Recensione: Lena e il segreto del sottomarino dimenticato, di Sanne Rooseboom

Titolo:
Lena e il segreto del sottomarino dimenticato
Autore: Sanne Rooseboom
Editore: Terre di Mezzo
Pagine: 360
Anno di pubblicazione: 2025
Prezzo copertina: 16,00 €

Recensione a cura di Luigi Pizzi

Lena, il cui vero nome è Vanessa, è una ragazza di undici anni che non si riconosce nell'immagine che sua madre vorrebbe per lei: una figlia delicata e femminile. Al contrario, predilige abiti scuri e nutre una profonda curiosità per il mondo che la circonda. Durante le vacanze estive, decide di acquistare una potente calamita per dedicarsi alla "pesca con il magnete" nel vecchio canale della sua città. Un giorno, pescando nel canale, Mot si imbatte in qualcosa di incredibile: un piccolo sottomarino arrugginito nascosto nelle acque fangose. La scoperta la mette in contatto con un gruppo di artisti e acrobati che vivono nel Cantiere, un capannone nel Porto Vecchio, facendo della libertà e dell’arte di strada il proprio stile di vita. Ma la situazione si complica quando Lena si rende conto che il sottomarino non è solo un vecchio relitto: nasconde un segreto importante che potrebbe fermare un potente uomo d’affari senza scrupoli, Arkon Bolwerd, che vuole demolire il cantiere e costruire un quartiere di lusso al posto del Porto Vecchio. Lena, spinta dalla sua curiosità e dal senso di giustizia, decide di unirsi ai nuovi amici per proteggere il sottomarino e ciò che rappresenta. Insieme, dovranno affrontare una serie di sfide per evitare che il loro rifugio e i loro sogni vengano distrutti dalla speculazione e dalla corruzione. Nel frattempo, il rapporto di Lena con la madre diventa sempre più teso. La donna fatica a comprendere il desiderio della figlia di esplorare il mondo al di fuori delle convenzioni imposte dalla società e continua a spingerla verso un ideale di femminilità che non le appartiene. Questo conflitto familiare si intreccia con la trama principale, offrendo una riflessione sulla ricerca dell’identità e sull’importanza di accettarsi per ciò che si è davvero.

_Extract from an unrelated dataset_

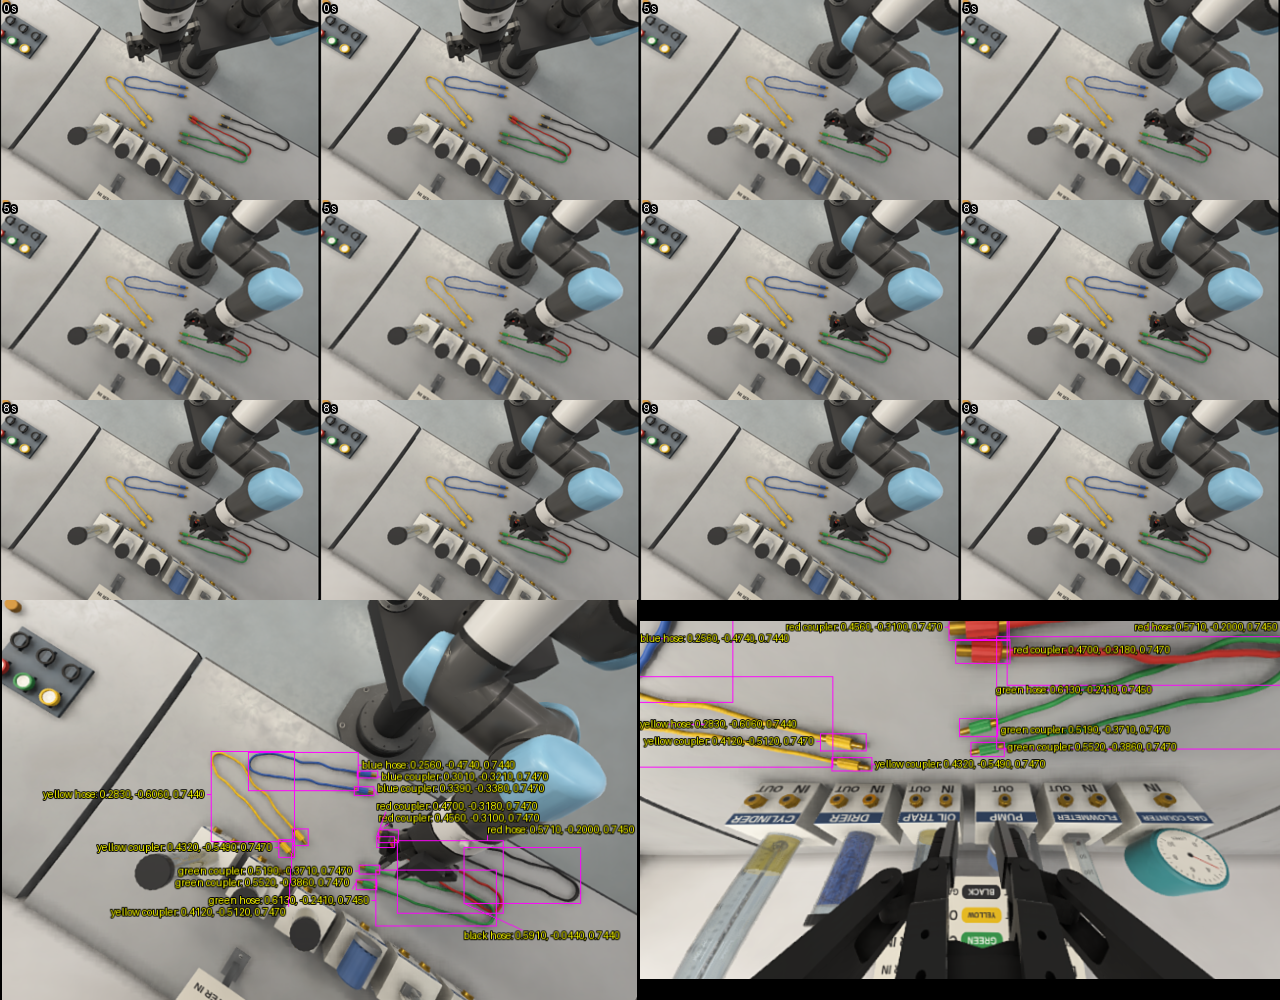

Sanne Rooseboom adotta uno stile narrativo fluido e accessibile, arricchito da descrizioni vivide che immergono il lettore nell'ambientazione urbana e leggermente distopica della storia. La città, con le sue fabbriche abbandonate e i canali inquinati, assume quasi il ruolo di un personaggio a sé stante, contribuendo a creare un'atmosfera unica che combina elementi di realismo e fantasia. Le illustrazioni di Sophie Pluim amplificano ulteriormente questa atmosfera, rendendo il libro visivamente accattivante. "Lena e il segreto del sottomarino dimenticato" di Sanne Rooseboom è molto più di un semplice romanzo d’avventura: è una storia di crescita personale, di lotta contro le ingiustizie e di amicizie che sfidano le convenzioni sociali. Lena infatti, rappresenta il coraggio di chi sceglie di seguire il proprio istinto, anche quando il mondo sembra volerla costringere in un ruolo predefinito. La sua avventura la porterà a scoprire non solo la verità sul sottomarino, ma anche su se stessa, imparando che l’indipendenza e la libertà di essere chi si è davvero valgono ogni rischio.

Sanne Rooseboom, autrice olandese per ragazzi, inventa storie da quando è bambina. Ha studiato Relazioni internazionali ad Amsterdam e in Inghilterra, e ha lavorato per anni come giornalista per diverse testate. Con Terre di mezzo Editore ha pubblicato Il ministero delle Soluzioni, illustrato da Mark Janssen e Lena e il segreto del sottomarino dimenticato (2025).